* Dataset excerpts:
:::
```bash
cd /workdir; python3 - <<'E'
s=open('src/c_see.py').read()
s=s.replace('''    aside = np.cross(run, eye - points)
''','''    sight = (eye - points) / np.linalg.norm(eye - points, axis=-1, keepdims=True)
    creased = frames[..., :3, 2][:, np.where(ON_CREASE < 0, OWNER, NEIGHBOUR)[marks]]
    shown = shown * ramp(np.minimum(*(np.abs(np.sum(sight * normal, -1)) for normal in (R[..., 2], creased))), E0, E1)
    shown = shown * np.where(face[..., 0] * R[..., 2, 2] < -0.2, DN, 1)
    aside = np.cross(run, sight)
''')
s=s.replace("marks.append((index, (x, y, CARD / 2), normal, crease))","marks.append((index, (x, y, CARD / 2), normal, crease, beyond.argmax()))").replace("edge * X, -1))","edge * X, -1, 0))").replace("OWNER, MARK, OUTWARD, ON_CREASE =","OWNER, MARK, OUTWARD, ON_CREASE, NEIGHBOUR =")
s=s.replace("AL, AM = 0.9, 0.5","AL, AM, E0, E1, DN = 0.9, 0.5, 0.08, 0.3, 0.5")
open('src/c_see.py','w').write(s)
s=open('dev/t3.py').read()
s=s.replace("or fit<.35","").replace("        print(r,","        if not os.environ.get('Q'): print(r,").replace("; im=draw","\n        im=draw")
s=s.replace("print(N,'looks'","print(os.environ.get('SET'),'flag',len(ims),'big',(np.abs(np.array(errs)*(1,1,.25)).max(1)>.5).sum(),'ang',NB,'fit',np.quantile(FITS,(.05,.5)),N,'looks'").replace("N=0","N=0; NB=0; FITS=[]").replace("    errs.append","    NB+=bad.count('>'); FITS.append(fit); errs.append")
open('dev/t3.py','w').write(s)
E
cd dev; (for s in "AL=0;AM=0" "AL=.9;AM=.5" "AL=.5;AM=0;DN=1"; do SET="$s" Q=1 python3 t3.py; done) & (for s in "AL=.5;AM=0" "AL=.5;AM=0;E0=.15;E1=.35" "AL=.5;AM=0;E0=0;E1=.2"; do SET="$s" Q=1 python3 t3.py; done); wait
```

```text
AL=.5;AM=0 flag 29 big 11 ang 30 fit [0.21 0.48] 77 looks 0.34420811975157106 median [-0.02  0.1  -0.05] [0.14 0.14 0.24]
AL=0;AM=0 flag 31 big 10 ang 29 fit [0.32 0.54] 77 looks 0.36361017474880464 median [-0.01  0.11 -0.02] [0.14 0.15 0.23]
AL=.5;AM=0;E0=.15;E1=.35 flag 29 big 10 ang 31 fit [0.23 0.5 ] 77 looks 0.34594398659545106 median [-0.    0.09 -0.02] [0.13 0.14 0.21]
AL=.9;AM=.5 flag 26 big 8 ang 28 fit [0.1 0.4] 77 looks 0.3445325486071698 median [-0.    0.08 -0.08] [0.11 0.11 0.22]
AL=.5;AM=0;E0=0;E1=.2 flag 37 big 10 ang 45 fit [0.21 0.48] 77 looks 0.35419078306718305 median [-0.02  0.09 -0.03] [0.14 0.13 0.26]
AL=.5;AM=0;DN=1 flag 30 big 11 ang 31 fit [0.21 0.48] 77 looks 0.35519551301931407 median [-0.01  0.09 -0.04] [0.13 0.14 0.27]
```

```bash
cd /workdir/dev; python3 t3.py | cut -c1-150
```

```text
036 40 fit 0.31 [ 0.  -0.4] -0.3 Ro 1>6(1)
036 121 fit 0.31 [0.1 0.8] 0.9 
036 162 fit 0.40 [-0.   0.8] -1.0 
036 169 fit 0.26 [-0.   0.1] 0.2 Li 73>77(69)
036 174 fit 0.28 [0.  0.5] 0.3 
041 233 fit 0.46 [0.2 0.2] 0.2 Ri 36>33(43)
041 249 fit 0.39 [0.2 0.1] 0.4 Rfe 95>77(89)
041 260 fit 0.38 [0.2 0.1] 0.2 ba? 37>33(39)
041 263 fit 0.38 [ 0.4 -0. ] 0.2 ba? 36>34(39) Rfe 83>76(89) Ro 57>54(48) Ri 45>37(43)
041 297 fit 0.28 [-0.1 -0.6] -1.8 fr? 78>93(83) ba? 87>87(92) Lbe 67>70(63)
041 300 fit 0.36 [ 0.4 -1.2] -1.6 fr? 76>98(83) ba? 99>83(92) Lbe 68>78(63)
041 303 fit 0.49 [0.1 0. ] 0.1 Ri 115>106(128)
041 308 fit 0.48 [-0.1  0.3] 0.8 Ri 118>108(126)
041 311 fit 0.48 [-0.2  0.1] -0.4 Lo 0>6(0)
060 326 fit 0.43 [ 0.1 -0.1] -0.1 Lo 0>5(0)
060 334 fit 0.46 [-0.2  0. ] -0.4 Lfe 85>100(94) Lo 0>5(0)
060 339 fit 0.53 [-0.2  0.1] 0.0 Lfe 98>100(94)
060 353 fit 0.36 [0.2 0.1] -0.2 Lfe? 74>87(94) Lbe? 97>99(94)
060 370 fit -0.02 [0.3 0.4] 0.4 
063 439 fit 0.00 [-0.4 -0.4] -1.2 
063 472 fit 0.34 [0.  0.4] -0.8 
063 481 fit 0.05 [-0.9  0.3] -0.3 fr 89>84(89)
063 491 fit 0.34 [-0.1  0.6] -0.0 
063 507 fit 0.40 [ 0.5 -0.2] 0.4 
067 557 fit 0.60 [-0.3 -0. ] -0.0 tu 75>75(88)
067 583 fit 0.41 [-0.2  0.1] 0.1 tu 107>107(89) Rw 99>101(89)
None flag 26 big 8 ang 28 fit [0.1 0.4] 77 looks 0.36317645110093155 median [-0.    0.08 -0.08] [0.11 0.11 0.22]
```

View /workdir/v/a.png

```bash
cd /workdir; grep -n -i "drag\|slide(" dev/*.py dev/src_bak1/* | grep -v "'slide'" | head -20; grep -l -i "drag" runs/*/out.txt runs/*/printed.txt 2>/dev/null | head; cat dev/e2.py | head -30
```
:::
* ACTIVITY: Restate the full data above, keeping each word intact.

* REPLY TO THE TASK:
```bash
cd /workdir; python3 - <<'E'
s=open('src/c_see.py').read()
s=s.replace('''    aside = np.cross(run, eye - points)
''','''    sight = (eye - points) / np.linalg.norm(eye - points, axis=-1, keepdims=True)
    creased = frames[..., :3, 2][:, np.where(ON_CREASE < 0, OWNER, NEIGHBOUR)[marks]]
    shown = shown * ramp(np.minimum(*(np.abs(np.sum(sight * normal, -1)) for normal in (R[..., 2], creased))), E0, E1)
    shown = shown * np.where(face[..., 0] * R[..., 2, 2] < -0.2, DN, 1)
    aside = np.cross(run, sight)
''')
s=s.replace("marks.append((index, (x, y, CARD / 2), normal, crease))","marks.append((index, (x, y, CARD / 2), normal, crease, beyond.argmax()))").replace("edge * X, -1))","edge * X, -1, 0))").replace("OWNER, MARK, OUTWARD, ON_CREASE =","OWNER, MARK, OUTWARD, ON_CREASE, NEIGHBOUR =")
s=s.replace("AL, AM = 0.9, 0.5","AL, AM, E0, E1, DN = 0.9, 0.5, 0.08, 0.3, 0.5")
open('src/c_see.py','w').write(s)
s=open('dev/t3.py').read()
s=s.replace("or fit<.35","").replace("        print(r,","        if not os.environ.get('Q'): print(r,").replace("; im=draw","\n        im=draw")
s=s.replace("print(N,'looks'","print(os.environ.get('SET'),'flag',len(ims),'big',(np.abs(np.array(errs)*(1,1,.25)).max(1)>.5).sum(),'ang',NB,'fit',np.quantile(FITS,(.05,.5)),N,'looks'").replace("N=0","N=0; NB=0; FITS=[]").replace("    errs.append","    NB+=bad.count('>'); FITS.append(fit); errs.append")
open('dev/t3.py','w').write(s)
E
cd dev; (for s in "AL=0;AM=0" "AL=.9;AM=.5" "AL=.5;AM=0;DN=1"; do SET="$s" Q=1 python3 t3.py; done) & (for s in "AL=.5;AM=0" "AL=.5;AM=0;E0=.15;E1=.35" "AL=.5;AM=0;E0=0;E1=.2"; do SET="$s" Q=1 python3 t3.py; done); wait
```

```text
AL=.5;AM=0 flag 29 big 11 ang 30 fit [0.21 0.48] 77 looks 0.34420811975157106 median [-0.02  0.1  -0.05] [0.14 0.14 0.24]
AL=0;AM=0 flag 31 big 10 ang 29 fit [0.32 0.54] 77 looks 0.36361017474880464 median [-0.01  0.11 -0.02] [0.14 0.15 0.23]
AL=.5;AM=0;E0=.15;E1=.35 flag 29 big 10 ang 31 fit [0.23 0.5 ] 77 looks 0.34594398659545106 median [-0.    0.09 -0.02] [0.13 0.14 0.21]
AL=.9;AM=.5 flag 26 big 8 ang 28 fit [0.1 0.4] 77 looks 0.3445325486071698 median [-0.    0.08 -0.08] [0.11 0.11 0.22]
AL=.5;AM=0;E0=0;E1=.2 flag 37 big 10 ang 45 fit [0.21 0.48] 77 looks 0.35419078306718305 median [-0.02  0.09 -0.03] [0.14 0.13 0.26]
AL=.5;AM=0;DN=1 flag 30 big 11 ang 31 fit [0.21 0.48] 77 looks 0.35519551301931407 median [-0.01  0.09 -0.04] [0.13 0.14 0.27]
```

```bash
cd /workdir/dev; python3 t3.py | cut -c1-150
```

```text
036 40 fit 0.31 [ 0.  -0.4] -0.3 Ro 1>6(1)
036 121 fit 0.31 [0.1 0.8] 0.9 
036 162 fit 0.40 [-0.   0.8] -1.0 
036 169 fit 0.26 [-0.   0.1] 0.2 Li 73>77(69)
036 174 fit 0.28 [0.  0.5] 0.3 
041 233 fit 0.46 [0.2 0.2] 0.2 Ri 36>33(43)
041 249 fit 0.39 [0.2 0.1] 0.4 Rfe 95>77(89)
041 260 fit 0.38 [0.2 0.1] 0.2 ba? 37>33(39)
041 263 fit 0.38 [ 0.4 -0. ] 0.2 ba? 36>34(39) Rfe 83>76(89) Ro 57>54(48) Ri 45>37(43)
041 297 fit 0.28 [-0.1 -0.6] -1.8 fr? 78>93(83) ba? 87>87(92) Lbe 67>70(63)
041 300 fit 0.36 [ 0.4 -1.2] -1.6 fr? 76>98(83) ba? 99>83(92) Lbe 68>78(63)
041 303 fit 0.49 [0.1 0. ] 0.1 Ri 115>106(128)
041 308 fit 0.48 [-0.1  0.3] 0.8 Ri 118>108(126)
041 311 fit 0.48 [-0.2  0.1] -0.4 Lo 0>6(0)
060 326 fit 0.43 [ 0.1 -0.1] -0.1 Lo 0>5(0)
060 334 fit 0.46 [-0.2  0. ] -0.4 Lfe 85>100(94) Lo 0>5(0)
060 339 fit 0.53 [-0.2  0.1] 0.0 Lfe 98>100(94)
060 353 fit 0.36 [0.2 0.1] -0.2 Lfe? 74>87(94) Lbe? 97>99(94)
060 370 fit -0.02 [0.3 0.4] 0.4 
063 439 fit 0.00 [-0.4 -0.4] -1.2 
063 472 fit 0.34 [0.  0.4] -0.8 
063 481 fit 0.05 [-0.9  0.3] -0.3 fr 89>84(89)
063 491 fit 0.34 [-0.1  0.6] -0.0 
063 507 fit 0.40 [ 0.5 -0.2] 0.4 
067 557 fit 0.60 [-0.3 -0. ] -0.0 tu 75>75(88)
067 583 fit 0.41 [-0.2  0.1] 0.1 tu 107>107(89) Rw 99>101(89)
None flag 26 big 8 ang 28 fit [0.1 0.4] 77 looks 0.36317645110093155 median [-0.    0.08 -0.08] [0.11 0.11 0.22]
```

View /workdir/v/a.png

```bash
cd /workdir; grep -n -i "drag\|slide(" dev/*.py dev/src_bak1/* | grep -v "'slide'" | head -20; grep -l -i "drag" runs/*/out.txt runs/*/printed.txt 2>/dev/null | head; cat dev/e2.py | head -30
```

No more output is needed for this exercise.